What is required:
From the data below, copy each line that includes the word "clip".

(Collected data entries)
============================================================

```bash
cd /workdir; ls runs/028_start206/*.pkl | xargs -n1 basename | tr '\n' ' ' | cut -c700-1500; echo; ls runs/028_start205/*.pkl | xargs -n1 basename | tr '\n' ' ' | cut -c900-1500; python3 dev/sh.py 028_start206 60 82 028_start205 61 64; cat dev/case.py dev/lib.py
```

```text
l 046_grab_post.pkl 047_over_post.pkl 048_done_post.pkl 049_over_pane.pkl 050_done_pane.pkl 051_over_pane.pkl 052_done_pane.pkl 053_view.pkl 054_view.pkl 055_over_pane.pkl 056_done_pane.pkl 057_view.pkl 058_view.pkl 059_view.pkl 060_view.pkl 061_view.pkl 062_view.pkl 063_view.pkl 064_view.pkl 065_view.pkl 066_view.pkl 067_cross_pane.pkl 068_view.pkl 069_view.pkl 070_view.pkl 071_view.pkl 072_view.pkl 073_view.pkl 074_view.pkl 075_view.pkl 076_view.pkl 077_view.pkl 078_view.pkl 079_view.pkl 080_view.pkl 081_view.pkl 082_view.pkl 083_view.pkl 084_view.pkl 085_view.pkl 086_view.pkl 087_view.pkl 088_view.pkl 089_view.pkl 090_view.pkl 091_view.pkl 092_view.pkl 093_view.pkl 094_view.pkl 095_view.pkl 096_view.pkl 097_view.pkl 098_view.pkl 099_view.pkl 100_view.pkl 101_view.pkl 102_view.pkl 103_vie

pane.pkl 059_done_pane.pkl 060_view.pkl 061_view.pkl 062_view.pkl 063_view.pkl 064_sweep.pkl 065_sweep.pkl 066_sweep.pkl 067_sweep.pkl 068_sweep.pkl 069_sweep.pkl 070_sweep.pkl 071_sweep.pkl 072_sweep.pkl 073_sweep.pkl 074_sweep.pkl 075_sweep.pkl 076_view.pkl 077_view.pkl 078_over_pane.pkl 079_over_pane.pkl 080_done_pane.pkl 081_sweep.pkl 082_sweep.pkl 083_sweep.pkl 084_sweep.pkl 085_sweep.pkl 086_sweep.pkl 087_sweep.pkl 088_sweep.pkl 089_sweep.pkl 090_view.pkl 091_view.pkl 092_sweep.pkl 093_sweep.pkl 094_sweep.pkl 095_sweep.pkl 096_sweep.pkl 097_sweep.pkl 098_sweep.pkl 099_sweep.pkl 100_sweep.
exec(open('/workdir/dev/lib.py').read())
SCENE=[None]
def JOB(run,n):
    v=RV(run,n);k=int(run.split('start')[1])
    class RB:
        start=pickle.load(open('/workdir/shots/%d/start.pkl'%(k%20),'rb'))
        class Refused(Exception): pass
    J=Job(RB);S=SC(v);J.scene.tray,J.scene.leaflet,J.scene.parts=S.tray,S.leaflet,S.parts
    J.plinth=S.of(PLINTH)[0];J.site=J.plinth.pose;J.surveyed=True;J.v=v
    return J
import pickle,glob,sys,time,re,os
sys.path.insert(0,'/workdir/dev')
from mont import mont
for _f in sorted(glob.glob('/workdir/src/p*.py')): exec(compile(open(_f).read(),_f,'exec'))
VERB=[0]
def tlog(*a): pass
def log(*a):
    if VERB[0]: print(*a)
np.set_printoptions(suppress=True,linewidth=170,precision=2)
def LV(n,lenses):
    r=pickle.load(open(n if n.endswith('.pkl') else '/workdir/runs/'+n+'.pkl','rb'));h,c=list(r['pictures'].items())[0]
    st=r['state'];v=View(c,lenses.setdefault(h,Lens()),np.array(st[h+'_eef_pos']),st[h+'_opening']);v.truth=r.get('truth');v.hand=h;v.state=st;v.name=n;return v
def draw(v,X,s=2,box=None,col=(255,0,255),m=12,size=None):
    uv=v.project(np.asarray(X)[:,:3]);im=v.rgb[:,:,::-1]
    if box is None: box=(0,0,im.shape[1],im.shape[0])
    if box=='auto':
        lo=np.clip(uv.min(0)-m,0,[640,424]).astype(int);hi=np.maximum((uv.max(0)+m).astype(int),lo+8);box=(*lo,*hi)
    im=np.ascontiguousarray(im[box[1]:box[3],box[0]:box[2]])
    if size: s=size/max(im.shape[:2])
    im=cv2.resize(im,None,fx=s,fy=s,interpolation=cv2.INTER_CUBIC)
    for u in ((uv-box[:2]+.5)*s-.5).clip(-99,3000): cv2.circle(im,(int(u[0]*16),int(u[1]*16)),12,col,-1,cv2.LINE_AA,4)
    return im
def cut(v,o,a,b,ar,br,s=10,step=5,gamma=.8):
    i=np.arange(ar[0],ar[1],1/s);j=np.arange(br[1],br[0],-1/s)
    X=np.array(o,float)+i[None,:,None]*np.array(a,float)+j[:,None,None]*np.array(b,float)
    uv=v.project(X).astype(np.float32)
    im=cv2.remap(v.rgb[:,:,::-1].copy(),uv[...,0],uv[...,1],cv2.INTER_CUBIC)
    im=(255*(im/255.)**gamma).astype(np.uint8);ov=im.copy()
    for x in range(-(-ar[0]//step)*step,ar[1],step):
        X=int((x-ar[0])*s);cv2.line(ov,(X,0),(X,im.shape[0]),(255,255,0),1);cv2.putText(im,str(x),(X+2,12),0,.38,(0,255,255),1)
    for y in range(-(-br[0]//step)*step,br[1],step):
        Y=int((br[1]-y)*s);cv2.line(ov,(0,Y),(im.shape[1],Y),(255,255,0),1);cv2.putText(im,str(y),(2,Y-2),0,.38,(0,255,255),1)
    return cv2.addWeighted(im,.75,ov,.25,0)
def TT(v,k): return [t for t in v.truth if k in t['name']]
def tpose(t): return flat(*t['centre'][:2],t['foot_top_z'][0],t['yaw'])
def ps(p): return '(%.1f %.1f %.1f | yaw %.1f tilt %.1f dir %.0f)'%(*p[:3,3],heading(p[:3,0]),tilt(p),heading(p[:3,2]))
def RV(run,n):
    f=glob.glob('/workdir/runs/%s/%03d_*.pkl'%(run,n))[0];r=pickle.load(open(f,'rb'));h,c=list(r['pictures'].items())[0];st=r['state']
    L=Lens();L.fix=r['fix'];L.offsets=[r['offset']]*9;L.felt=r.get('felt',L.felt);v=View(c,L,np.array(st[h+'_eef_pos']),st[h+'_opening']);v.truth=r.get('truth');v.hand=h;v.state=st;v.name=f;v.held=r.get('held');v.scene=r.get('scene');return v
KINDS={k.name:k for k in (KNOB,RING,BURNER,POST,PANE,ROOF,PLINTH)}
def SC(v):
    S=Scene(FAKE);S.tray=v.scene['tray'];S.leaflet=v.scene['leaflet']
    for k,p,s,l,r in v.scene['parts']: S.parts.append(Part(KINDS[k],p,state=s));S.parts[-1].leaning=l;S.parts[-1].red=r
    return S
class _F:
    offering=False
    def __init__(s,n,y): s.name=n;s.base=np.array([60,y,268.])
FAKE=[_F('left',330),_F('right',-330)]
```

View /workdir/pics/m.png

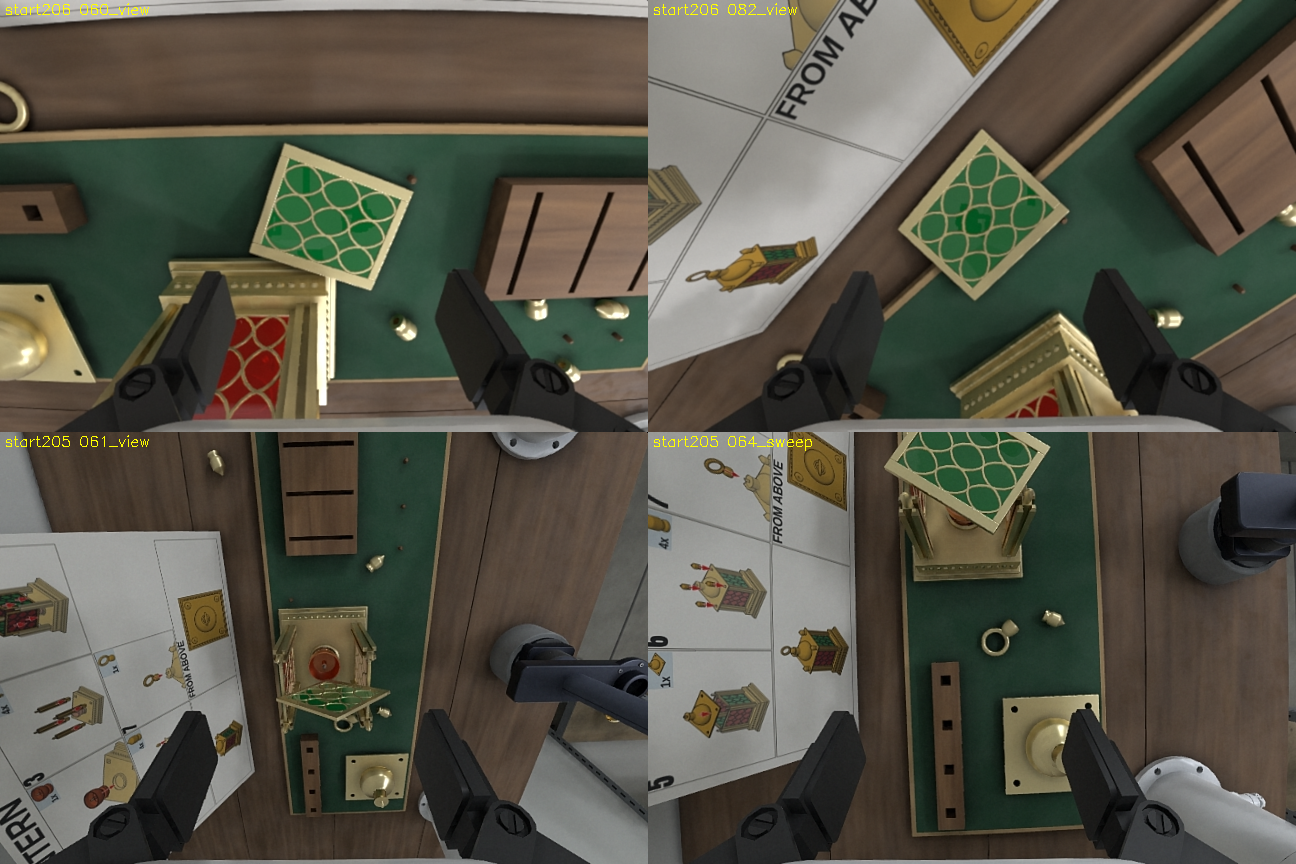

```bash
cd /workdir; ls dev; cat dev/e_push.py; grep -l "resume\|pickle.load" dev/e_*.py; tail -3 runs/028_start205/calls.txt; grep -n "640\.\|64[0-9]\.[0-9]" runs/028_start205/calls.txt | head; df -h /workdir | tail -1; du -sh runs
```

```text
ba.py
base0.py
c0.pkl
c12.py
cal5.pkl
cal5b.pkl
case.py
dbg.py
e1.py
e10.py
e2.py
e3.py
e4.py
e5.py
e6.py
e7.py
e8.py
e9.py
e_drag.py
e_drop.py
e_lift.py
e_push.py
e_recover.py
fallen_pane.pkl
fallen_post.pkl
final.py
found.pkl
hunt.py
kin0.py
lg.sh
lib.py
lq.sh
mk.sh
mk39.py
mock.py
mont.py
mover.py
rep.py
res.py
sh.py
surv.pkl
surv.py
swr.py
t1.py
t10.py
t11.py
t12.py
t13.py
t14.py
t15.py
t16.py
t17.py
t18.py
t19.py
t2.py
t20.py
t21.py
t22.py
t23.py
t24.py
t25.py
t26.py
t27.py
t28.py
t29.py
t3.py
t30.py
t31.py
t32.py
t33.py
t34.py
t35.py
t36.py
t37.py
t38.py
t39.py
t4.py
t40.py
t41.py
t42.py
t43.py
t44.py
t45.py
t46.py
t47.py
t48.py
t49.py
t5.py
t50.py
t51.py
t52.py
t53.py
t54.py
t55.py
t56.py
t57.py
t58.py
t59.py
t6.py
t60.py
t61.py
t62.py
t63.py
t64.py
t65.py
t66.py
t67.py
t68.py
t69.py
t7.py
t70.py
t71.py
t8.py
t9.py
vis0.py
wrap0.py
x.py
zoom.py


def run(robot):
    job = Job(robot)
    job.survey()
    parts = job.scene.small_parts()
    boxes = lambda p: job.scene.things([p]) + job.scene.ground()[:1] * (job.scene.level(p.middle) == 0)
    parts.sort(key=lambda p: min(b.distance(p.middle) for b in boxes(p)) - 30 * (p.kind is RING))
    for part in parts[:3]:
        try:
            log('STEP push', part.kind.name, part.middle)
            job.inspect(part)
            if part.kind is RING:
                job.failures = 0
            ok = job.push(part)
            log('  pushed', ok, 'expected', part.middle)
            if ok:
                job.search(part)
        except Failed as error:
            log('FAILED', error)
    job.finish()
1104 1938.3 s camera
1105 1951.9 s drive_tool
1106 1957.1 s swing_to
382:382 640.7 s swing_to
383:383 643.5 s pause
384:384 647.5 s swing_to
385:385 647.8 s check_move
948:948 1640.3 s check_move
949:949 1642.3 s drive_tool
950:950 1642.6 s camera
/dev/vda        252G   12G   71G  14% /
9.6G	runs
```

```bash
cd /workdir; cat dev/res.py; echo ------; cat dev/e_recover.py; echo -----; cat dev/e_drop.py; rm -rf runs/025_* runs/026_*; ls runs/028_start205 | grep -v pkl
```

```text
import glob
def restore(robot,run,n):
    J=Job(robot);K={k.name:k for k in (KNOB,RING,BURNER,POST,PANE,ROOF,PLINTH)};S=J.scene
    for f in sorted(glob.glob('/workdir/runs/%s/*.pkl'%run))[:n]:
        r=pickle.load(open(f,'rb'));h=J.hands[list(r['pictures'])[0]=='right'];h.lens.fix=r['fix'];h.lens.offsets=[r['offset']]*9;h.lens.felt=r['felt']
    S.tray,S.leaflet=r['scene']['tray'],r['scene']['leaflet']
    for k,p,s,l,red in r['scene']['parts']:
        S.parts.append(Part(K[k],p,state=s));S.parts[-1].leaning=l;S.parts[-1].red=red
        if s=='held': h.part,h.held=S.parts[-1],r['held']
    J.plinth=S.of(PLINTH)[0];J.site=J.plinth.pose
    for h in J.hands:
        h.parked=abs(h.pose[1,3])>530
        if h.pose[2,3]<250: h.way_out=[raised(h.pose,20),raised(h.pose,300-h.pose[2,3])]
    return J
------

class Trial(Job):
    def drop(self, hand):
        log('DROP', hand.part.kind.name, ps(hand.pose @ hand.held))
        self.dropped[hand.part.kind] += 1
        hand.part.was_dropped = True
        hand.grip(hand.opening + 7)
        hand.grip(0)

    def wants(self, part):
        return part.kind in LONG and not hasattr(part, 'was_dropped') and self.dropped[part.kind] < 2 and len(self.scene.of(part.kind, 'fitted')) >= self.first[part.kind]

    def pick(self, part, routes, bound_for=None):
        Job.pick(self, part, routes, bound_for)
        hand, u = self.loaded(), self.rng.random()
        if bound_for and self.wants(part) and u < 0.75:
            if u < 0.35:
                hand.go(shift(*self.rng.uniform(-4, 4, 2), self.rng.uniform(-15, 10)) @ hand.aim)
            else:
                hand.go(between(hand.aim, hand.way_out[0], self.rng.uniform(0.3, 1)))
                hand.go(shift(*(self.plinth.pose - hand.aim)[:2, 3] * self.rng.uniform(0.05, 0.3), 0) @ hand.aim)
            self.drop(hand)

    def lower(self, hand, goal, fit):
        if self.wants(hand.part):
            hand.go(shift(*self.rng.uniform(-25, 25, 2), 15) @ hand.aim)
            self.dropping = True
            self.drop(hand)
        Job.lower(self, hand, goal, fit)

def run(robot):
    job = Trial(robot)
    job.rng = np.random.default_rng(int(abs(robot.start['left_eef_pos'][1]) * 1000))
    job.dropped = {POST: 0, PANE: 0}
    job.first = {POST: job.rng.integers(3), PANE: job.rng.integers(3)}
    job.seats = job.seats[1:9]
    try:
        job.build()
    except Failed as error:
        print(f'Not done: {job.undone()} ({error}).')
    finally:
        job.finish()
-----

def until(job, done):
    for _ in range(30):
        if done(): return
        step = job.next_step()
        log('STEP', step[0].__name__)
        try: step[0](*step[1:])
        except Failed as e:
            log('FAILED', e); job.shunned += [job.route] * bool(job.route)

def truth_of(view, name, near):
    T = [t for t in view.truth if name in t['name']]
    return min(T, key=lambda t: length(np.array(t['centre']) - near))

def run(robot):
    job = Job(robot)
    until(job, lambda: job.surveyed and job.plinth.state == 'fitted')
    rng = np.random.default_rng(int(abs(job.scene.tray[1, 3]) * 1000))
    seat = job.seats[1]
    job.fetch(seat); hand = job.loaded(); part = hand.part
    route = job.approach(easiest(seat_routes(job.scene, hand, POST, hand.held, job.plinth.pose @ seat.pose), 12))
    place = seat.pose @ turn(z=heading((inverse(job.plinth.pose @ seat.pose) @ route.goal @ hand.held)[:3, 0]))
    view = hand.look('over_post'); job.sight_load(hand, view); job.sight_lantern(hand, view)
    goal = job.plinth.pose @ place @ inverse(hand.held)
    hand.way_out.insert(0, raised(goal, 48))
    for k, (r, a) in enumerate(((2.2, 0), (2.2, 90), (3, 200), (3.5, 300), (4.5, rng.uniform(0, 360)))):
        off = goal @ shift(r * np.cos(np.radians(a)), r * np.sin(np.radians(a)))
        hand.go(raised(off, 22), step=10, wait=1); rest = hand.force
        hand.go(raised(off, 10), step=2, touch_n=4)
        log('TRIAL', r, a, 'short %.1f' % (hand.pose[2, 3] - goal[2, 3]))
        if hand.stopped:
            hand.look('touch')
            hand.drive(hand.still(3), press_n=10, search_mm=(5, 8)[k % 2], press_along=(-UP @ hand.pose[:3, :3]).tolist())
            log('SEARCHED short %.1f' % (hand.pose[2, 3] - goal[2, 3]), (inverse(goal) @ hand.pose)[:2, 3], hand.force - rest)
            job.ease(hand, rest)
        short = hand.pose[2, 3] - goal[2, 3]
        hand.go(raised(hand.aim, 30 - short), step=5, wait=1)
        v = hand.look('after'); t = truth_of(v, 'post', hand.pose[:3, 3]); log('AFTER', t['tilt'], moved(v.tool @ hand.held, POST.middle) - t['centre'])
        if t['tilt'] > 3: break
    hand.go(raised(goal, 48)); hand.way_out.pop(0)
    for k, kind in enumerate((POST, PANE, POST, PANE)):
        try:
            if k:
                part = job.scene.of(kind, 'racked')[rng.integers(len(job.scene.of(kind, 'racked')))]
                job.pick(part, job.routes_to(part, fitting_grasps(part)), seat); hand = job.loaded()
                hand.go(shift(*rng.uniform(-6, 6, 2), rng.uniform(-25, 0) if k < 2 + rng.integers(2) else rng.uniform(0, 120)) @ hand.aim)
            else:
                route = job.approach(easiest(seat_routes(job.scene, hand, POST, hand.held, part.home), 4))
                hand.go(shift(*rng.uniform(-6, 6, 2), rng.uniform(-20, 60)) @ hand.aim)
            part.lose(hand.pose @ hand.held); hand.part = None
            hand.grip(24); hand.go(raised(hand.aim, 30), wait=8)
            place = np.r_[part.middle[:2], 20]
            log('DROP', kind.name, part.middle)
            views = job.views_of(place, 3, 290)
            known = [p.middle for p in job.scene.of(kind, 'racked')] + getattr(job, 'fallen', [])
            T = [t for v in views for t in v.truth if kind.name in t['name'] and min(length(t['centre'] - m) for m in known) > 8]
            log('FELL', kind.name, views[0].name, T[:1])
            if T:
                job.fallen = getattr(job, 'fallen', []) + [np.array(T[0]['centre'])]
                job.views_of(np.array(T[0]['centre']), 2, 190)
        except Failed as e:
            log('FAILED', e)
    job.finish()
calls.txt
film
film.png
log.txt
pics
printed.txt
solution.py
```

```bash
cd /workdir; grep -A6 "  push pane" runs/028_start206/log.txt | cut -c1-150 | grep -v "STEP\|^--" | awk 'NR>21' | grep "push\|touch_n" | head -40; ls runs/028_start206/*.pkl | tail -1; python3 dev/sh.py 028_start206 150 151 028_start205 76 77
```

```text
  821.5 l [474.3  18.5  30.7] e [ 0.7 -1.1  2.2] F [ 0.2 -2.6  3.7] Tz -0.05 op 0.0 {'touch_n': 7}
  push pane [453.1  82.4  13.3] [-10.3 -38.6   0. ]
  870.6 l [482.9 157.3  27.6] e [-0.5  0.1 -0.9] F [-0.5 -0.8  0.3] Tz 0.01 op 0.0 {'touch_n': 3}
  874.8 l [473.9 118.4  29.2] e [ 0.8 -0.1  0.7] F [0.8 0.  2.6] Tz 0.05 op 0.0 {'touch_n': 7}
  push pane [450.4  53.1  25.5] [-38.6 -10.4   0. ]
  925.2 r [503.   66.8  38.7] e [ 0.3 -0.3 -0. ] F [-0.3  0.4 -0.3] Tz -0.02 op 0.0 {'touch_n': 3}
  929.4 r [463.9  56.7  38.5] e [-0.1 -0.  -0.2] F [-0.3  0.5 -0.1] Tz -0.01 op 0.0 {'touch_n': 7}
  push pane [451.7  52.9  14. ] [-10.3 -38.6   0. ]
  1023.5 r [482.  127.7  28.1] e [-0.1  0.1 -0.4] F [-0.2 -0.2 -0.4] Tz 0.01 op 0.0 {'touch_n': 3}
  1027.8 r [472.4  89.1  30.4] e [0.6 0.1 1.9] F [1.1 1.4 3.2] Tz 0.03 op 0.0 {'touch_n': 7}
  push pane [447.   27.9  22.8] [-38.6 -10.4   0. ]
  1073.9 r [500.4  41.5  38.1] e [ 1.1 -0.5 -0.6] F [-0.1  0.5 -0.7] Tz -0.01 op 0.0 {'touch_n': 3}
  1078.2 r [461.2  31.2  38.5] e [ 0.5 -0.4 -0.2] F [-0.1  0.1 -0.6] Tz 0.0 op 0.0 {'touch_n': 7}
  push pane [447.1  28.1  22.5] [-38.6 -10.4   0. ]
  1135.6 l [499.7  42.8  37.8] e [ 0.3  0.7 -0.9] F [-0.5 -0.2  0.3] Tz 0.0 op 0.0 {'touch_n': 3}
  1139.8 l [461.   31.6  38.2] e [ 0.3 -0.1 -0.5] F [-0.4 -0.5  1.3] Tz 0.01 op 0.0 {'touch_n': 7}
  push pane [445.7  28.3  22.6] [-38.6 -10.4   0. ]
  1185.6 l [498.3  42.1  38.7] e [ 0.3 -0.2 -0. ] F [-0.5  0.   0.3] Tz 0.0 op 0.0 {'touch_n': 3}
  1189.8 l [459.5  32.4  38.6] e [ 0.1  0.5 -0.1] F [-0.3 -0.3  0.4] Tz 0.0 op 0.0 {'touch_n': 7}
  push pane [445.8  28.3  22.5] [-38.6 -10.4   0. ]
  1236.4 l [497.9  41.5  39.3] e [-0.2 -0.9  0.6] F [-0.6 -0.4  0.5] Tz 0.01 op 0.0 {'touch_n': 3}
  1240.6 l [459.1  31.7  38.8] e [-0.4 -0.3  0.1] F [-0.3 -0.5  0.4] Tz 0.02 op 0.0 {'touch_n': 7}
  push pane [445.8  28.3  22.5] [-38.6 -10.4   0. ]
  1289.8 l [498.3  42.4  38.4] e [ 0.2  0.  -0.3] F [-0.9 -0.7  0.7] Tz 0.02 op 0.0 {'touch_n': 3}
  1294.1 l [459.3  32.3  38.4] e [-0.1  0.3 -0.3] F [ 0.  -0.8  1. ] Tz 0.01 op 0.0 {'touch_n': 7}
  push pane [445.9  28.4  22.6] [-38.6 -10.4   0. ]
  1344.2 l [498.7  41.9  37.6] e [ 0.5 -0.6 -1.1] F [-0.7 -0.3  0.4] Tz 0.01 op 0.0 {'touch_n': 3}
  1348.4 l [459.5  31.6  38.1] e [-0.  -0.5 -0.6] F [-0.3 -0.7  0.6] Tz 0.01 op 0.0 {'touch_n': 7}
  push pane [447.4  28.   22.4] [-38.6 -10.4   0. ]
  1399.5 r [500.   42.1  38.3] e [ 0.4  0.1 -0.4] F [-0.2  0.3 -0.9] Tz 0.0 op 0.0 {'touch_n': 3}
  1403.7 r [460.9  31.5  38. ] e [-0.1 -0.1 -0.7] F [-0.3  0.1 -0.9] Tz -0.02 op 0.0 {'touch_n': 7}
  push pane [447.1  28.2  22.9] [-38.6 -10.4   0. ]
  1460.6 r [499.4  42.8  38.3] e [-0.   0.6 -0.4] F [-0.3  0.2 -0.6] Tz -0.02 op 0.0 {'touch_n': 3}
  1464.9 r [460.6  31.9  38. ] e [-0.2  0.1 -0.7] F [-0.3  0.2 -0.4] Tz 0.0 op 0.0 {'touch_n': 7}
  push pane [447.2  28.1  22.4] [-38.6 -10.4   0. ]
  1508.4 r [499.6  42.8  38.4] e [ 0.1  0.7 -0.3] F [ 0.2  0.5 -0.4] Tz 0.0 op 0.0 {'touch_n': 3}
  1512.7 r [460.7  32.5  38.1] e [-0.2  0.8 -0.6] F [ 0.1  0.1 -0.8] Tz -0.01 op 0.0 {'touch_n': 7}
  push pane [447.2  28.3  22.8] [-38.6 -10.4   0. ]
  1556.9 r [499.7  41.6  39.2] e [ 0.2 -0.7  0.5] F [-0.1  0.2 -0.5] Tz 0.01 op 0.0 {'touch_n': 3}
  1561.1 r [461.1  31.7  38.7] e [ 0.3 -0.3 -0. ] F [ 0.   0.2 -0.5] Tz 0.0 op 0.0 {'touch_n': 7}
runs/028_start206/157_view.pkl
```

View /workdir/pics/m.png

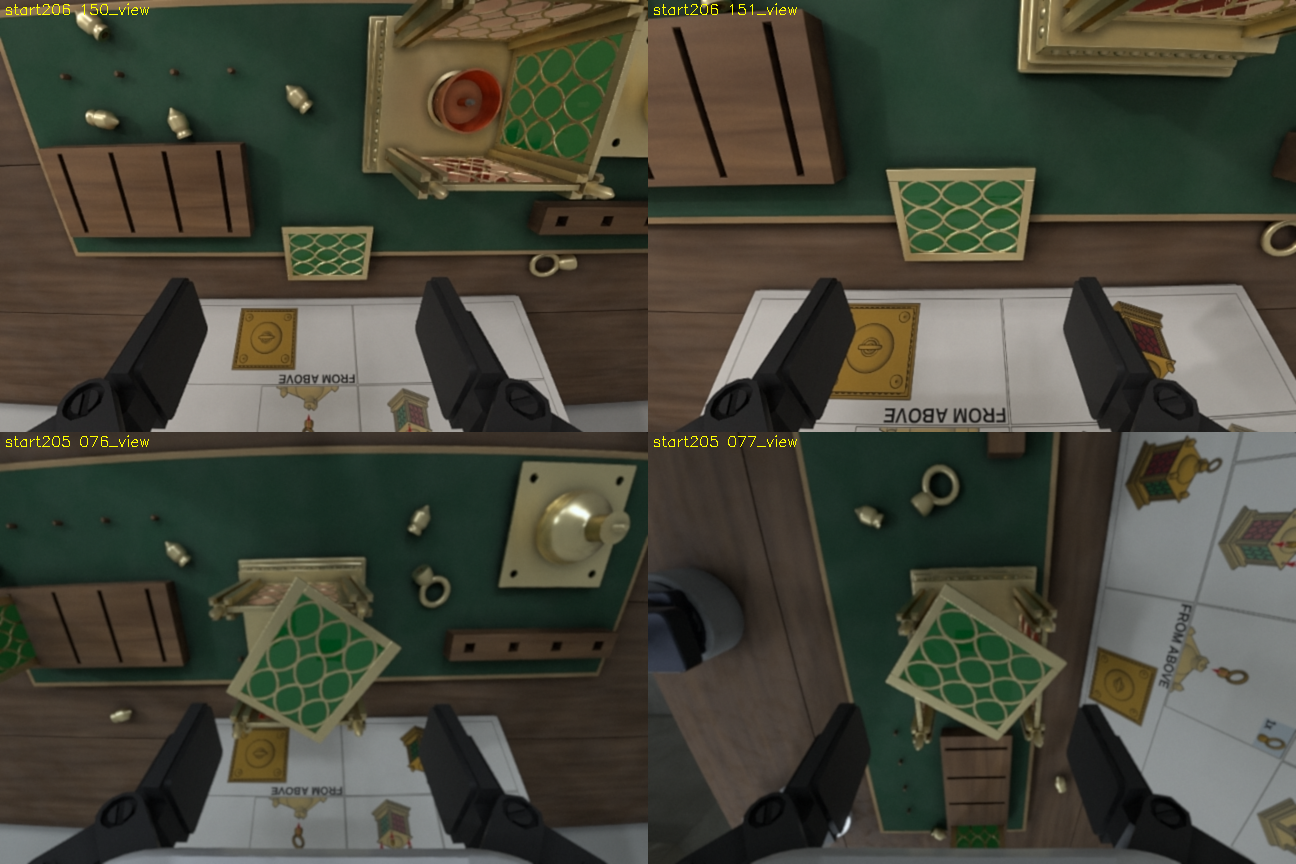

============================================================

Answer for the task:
        lo=np.clip(uv.min(0)-m,0,[640,424]).astype(int);hi=np.maximum((uv.max(0)+m).astype(int),lo+8);box=(*lo,*hi)
    for u in ((uv-box[:2]+.5)*s-.5).clip(-99,3000): cv2.circle(im,(int(u[0]*16),int(u[1]*16)),12,col,-1,cv2.LINE_AA,4)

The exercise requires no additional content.